For the second part, you just have to adjust your question to the new constraints, that is to say $x_1+x_2+x_3=8$ (can you see this?). Applying again the stars and bars method you find
$\binom{8-1}{3-1}=21$
The situation is simpler in this second part since all variables are $\ne 0$.

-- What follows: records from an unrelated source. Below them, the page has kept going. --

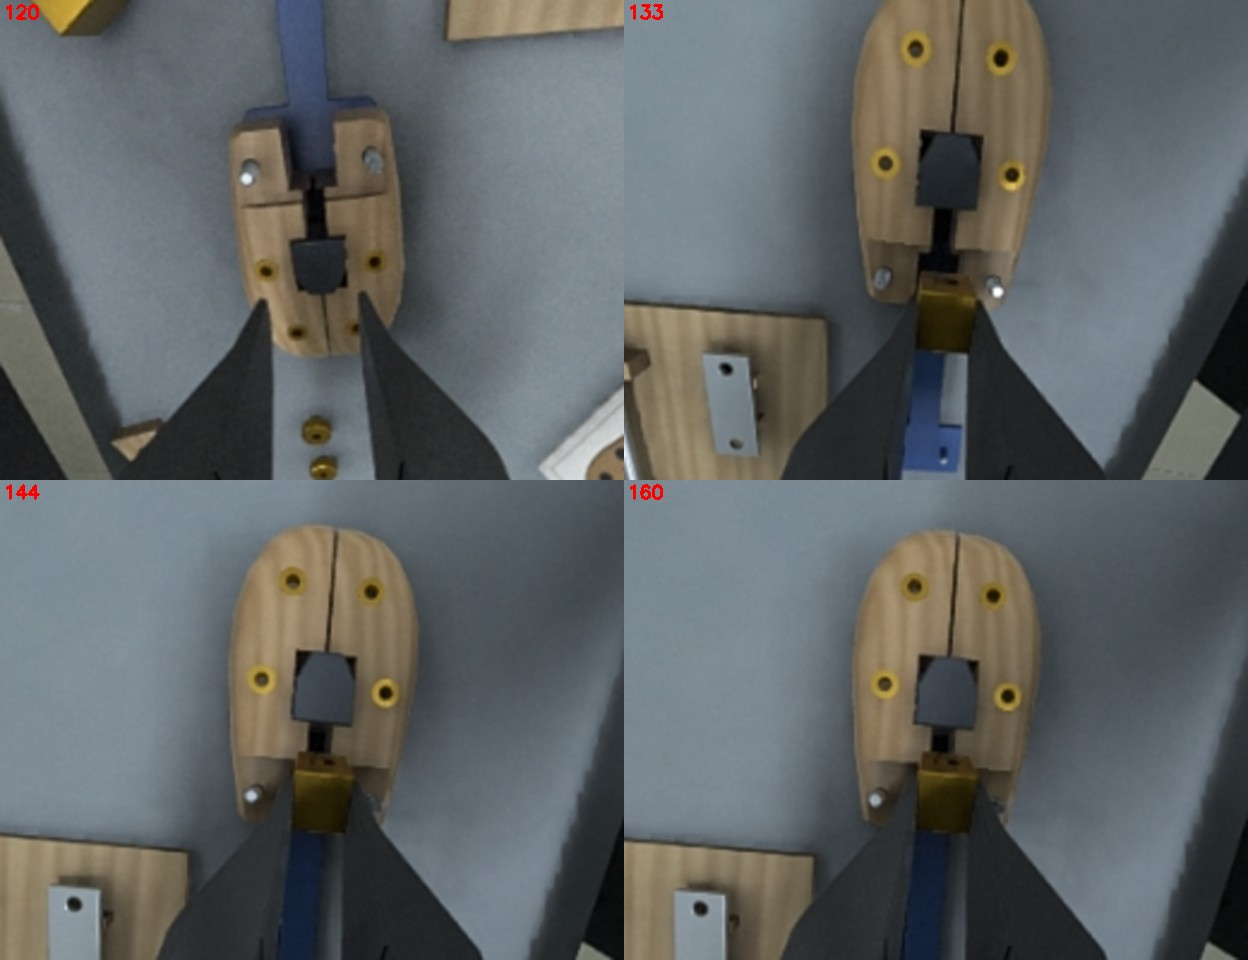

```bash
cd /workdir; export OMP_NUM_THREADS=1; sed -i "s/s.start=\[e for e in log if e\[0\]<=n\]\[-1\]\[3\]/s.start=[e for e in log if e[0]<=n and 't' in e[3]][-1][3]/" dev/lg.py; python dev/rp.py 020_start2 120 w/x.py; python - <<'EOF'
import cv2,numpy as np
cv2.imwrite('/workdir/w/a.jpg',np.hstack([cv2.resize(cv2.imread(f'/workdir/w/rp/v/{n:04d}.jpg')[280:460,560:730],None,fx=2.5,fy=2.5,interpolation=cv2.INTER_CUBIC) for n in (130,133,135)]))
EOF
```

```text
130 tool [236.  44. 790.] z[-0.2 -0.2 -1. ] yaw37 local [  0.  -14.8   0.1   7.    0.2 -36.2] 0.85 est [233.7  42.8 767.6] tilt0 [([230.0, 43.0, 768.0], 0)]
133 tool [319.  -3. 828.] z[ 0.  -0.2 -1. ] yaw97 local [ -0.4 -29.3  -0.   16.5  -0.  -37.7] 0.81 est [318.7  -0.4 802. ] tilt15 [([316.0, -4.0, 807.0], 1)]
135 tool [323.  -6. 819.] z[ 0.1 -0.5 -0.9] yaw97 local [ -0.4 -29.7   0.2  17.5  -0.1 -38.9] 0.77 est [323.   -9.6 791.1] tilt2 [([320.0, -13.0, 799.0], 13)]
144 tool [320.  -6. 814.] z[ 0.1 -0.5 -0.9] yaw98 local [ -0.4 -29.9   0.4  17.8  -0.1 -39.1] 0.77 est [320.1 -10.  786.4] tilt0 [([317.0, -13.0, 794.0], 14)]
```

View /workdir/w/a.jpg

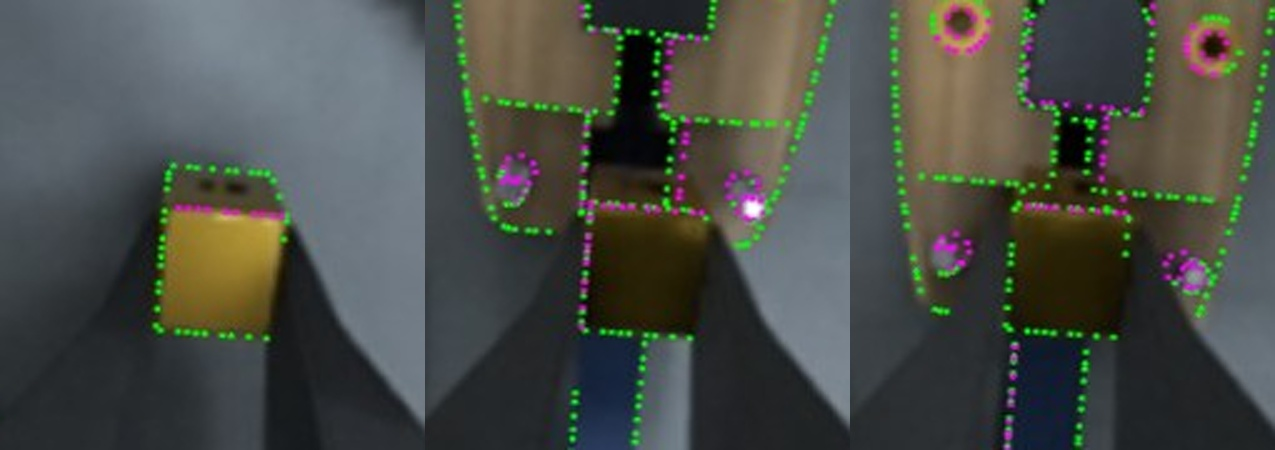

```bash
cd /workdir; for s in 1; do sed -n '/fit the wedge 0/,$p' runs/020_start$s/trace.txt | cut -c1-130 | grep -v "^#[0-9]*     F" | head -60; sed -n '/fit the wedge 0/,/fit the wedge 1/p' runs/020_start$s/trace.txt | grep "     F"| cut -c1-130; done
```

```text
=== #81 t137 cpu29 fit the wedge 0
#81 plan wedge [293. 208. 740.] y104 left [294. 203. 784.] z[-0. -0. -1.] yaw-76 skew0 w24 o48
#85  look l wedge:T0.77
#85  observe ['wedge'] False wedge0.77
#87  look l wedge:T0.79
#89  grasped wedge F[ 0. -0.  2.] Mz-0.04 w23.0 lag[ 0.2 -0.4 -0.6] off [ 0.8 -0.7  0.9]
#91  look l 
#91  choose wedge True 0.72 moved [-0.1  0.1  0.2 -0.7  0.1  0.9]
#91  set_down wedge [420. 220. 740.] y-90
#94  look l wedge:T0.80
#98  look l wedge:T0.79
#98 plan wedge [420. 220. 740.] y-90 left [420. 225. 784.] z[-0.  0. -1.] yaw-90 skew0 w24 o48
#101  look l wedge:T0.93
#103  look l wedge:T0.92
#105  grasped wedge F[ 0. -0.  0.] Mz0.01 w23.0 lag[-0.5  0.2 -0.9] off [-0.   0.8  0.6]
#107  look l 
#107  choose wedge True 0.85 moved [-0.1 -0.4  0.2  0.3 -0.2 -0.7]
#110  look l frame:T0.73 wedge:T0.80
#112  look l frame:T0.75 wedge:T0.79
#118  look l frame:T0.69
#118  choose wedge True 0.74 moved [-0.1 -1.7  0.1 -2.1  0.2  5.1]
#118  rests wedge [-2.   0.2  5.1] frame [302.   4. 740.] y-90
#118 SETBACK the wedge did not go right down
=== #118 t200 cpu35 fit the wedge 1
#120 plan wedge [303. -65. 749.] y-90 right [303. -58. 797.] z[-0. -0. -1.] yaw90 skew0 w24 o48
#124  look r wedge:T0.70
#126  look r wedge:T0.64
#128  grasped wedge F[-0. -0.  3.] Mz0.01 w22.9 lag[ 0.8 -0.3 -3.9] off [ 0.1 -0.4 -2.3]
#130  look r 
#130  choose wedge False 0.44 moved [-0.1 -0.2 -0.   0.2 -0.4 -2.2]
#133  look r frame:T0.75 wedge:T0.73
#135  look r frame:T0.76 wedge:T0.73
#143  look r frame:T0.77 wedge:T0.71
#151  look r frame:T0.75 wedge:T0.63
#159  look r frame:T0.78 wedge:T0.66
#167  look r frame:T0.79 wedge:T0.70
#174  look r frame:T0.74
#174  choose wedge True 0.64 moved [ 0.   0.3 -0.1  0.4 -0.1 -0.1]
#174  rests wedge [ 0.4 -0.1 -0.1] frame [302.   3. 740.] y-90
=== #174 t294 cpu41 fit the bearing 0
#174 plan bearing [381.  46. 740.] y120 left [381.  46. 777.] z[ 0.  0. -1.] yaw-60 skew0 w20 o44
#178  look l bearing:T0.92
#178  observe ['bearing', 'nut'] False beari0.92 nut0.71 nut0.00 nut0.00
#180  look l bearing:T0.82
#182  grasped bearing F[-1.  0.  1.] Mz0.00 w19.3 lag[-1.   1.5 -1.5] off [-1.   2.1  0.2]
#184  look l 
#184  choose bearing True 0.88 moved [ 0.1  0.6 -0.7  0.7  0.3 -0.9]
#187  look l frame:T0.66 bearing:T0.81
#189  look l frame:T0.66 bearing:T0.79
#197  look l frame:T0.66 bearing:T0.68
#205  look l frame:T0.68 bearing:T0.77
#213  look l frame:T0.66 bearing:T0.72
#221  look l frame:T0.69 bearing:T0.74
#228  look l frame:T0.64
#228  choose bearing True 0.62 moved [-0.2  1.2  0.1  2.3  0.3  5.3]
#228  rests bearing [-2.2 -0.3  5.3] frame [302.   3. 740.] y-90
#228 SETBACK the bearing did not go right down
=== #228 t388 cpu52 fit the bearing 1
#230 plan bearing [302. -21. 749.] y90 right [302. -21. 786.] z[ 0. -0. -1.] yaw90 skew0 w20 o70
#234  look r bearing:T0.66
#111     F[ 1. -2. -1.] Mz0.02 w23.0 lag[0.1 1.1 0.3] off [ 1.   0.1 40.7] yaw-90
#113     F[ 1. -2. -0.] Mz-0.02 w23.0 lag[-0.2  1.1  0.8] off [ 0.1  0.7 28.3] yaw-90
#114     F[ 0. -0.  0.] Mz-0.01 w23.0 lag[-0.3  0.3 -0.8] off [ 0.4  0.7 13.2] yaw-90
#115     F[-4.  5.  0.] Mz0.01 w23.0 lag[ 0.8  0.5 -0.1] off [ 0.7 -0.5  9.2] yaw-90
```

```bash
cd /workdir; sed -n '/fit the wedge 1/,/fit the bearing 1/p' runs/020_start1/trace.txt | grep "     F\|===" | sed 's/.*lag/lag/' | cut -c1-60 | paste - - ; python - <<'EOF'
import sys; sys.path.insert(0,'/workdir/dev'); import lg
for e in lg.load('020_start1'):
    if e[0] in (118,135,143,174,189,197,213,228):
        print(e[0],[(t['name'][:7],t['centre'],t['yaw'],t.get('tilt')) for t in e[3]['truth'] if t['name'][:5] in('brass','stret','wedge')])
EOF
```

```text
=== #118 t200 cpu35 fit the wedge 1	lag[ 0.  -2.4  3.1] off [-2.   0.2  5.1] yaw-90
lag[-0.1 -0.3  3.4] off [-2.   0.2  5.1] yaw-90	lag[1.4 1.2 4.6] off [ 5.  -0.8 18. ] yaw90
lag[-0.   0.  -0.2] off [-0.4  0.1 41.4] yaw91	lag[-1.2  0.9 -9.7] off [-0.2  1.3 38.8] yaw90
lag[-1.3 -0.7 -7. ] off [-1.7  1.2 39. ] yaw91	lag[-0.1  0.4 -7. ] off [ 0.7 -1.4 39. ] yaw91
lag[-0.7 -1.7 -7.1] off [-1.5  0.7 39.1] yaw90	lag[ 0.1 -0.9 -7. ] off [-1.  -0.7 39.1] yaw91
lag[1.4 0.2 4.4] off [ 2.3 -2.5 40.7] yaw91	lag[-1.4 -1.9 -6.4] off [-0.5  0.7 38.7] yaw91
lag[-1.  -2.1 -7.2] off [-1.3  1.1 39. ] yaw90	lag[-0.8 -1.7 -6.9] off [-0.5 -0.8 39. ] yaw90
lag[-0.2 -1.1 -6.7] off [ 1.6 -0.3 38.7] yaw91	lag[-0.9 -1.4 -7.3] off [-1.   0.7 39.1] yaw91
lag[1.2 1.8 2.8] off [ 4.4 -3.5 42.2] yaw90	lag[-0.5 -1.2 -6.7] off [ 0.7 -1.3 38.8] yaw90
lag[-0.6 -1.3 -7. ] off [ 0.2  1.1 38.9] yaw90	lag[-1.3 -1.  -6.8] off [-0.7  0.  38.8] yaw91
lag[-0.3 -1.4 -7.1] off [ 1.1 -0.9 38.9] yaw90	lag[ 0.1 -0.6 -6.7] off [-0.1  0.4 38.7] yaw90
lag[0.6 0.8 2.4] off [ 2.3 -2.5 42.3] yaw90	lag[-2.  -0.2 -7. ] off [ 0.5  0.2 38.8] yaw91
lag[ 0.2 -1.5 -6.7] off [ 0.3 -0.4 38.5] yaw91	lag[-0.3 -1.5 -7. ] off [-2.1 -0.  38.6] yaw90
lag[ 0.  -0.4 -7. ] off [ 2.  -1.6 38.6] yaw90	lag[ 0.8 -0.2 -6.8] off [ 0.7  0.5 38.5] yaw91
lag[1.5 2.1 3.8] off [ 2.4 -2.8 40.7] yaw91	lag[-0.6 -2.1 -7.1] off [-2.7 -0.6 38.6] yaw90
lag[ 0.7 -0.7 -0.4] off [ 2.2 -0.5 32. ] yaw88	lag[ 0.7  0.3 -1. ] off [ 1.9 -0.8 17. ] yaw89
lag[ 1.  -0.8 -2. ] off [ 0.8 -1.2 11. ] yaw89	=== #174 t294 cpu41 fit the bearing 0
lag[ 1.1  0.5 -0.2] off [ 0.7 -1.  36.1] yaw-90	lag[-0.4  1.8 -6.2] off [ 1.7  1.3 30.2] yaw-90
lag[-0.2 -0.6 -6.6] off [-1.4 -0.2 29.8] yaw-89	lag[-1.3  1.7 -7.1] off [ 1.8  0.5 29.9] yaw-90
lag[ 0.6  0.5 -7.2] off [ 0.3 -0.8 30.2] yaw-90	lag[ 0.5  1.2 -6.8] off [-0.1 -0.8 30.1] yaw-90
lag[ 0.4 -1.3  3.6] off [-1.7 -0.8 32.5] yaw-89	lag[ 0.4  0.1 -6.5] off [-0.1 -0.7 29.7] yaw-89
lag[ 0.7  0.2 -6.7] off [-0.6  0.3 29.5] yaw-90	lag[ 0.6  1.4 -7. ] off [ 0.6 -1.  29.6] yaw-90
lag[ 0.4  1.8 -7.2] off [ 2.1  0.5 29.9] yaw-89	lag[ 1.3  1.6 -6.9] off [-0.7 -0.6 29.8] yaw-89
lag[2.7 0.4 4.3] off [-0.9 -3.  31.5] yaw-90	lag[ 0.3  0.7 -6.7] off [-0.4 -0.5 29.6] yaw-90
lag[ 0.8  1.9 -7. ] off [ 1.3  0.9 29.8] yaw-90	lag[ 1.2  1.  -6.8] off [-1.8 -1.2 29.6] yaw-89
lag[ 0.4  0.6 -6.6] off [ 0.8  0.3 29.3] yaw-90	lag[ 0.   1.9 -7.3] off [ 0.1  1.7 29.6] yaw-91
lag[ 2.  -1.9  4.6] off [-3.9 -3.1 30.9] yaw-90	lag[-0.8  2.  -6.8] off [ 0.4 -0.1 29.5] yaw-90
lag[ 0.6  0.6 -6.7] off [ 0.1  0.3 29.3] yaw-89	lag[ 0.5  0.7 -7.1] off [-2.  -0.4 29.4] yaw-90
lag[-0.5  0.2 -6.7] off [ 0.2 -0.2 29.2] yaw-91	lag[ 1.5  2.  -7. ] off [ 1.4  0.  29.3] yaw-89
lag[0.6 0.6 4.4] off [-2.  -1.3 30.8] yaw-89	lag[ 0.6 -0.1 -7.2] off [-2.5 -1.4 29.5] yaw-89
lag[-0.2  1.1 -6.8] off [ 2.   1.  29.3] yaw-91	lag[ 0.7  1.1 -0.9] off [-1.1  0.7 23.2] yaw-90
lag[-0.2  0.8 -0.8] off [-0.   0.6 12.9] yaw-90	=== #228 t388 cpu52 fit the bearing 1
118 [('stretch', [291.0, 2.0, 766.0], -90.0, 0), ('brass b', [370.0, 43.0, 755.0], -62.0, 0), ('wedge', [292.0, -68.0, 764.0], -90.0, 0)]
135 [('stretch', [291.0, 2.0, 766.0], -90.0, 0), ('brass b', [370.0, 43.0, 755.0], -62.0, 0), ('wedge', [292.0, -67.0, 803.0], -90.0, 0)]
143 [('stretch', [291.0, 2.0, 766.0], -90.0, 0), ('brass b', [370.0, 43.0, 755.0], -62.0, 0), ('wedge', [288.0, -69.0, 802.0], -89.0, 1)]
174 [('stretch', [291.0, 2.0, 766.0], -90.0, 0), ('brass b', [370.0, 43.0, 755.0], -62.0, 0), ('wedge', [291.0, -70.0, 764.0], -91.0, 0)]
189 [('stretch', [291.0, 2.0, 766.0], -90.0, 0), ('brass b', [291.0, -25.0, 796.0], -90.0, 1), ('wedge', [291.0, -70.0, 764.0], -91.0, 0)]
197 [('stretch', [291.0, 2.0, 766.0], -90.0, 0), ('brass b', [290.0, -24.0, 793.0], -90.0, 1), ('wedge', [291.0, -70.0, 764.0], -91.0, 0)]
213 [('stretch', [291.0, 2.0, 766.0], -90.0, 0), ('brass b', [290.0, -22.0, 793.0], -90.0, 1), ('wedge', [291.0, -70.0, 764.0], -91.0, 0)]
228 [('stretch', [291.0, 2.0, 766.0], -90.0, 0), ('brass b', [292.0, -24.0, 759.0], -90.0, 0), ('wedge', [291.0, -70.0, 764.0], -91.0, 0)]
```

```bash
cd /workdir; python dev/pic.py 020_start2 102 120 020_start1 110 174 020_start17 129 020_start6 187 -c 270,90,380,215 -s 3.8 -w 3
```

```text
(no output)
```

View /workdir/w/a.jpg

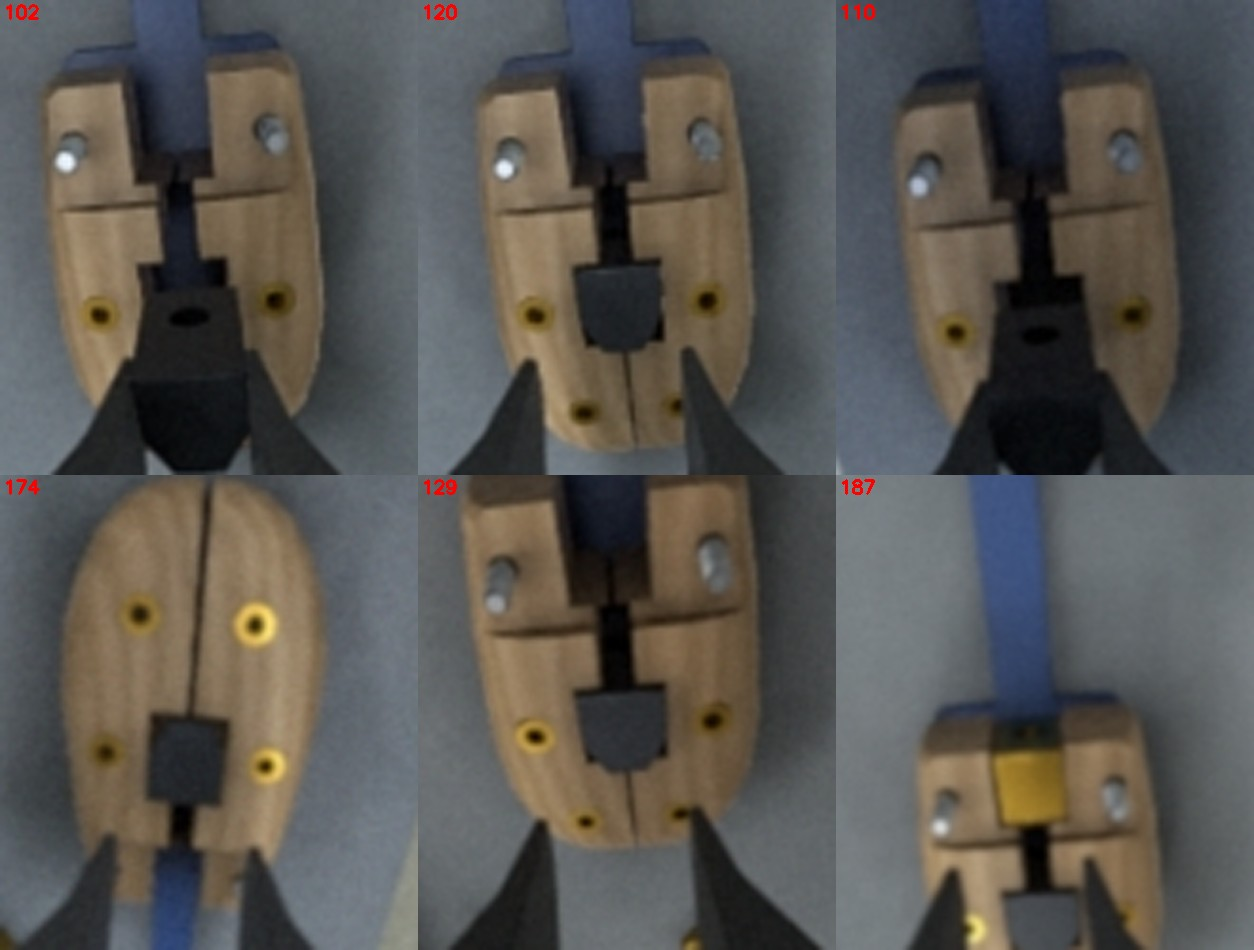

$\newcommand{\bbx}[1]{\,\bbox[8px,border:1px groove navy]{\displaystyle{#1}}\,} \newcommand{\braces}[1]{\left\lbrace\,{#1}\,\right\rbrace} \newcommand{\bracks}[1]{\left\lbrack\,{#1}\,\right\rbrack} \newcommand{\dd}{\mathrm{d}} \newcommand{\ds}[1]{\displaystyle{#1}} \newcommand{\expo}[1]{\,\mathrm{e}^{#1}\,} \newcommand{\ic}{\mathrm{i}} \newcommand{\mc}[1]{\mathcal{#1}} \newcommand{\mrm}[1]{\mathrm{#1}} \newcommand{\pars}[1]{\left(\,{#1}\,\right)} \newcommand{\partiald}[3][]{\frac{\partial^{#1} #2}{\partial #3^{#1}}} \newcommand{\root}[2][]{\,\sqrt[#1]{\,{#2}\,}\,} \newcommand{\totald}[3][]{\frac{\mathrm{d}^{#1} #2}{\mathrm{d} #3^{#1}}} \newcommand{\verts}[1]{\left\vert\,{#1}\,\right\vert}$ \begin{align} \bracks{z^{11}}\sum_{x_{1} = 1}^{\infty}z^{x_{1}} \sum_{x_{2} = 2}^{\infty}z^{x_{2}}\sum_{x_{3} = 3}^{\infty}z^{x_{3}} & = \bracks{z^{11}}{z \over 1 - z}\,{z^{2} \over 1 - z}\,{z^{3} \over 1 - z} = \bracks{z^{\color{#f00}{5}}}\pars{1 - z}^{-3} \\[5mm] & = \bracks{z^{5}}\sum_{i = 0}^{\infty}{-3 \choose i}\pars{-z}^{i} = -{-3 \choose 5} = {7 \choose 5} = {7 \times 6 \over 2} = \bbx{\ds{21}} \end{align}
Note that $\ds{\color{#f00}{5} = 11 - 1 - 2 - 3}$.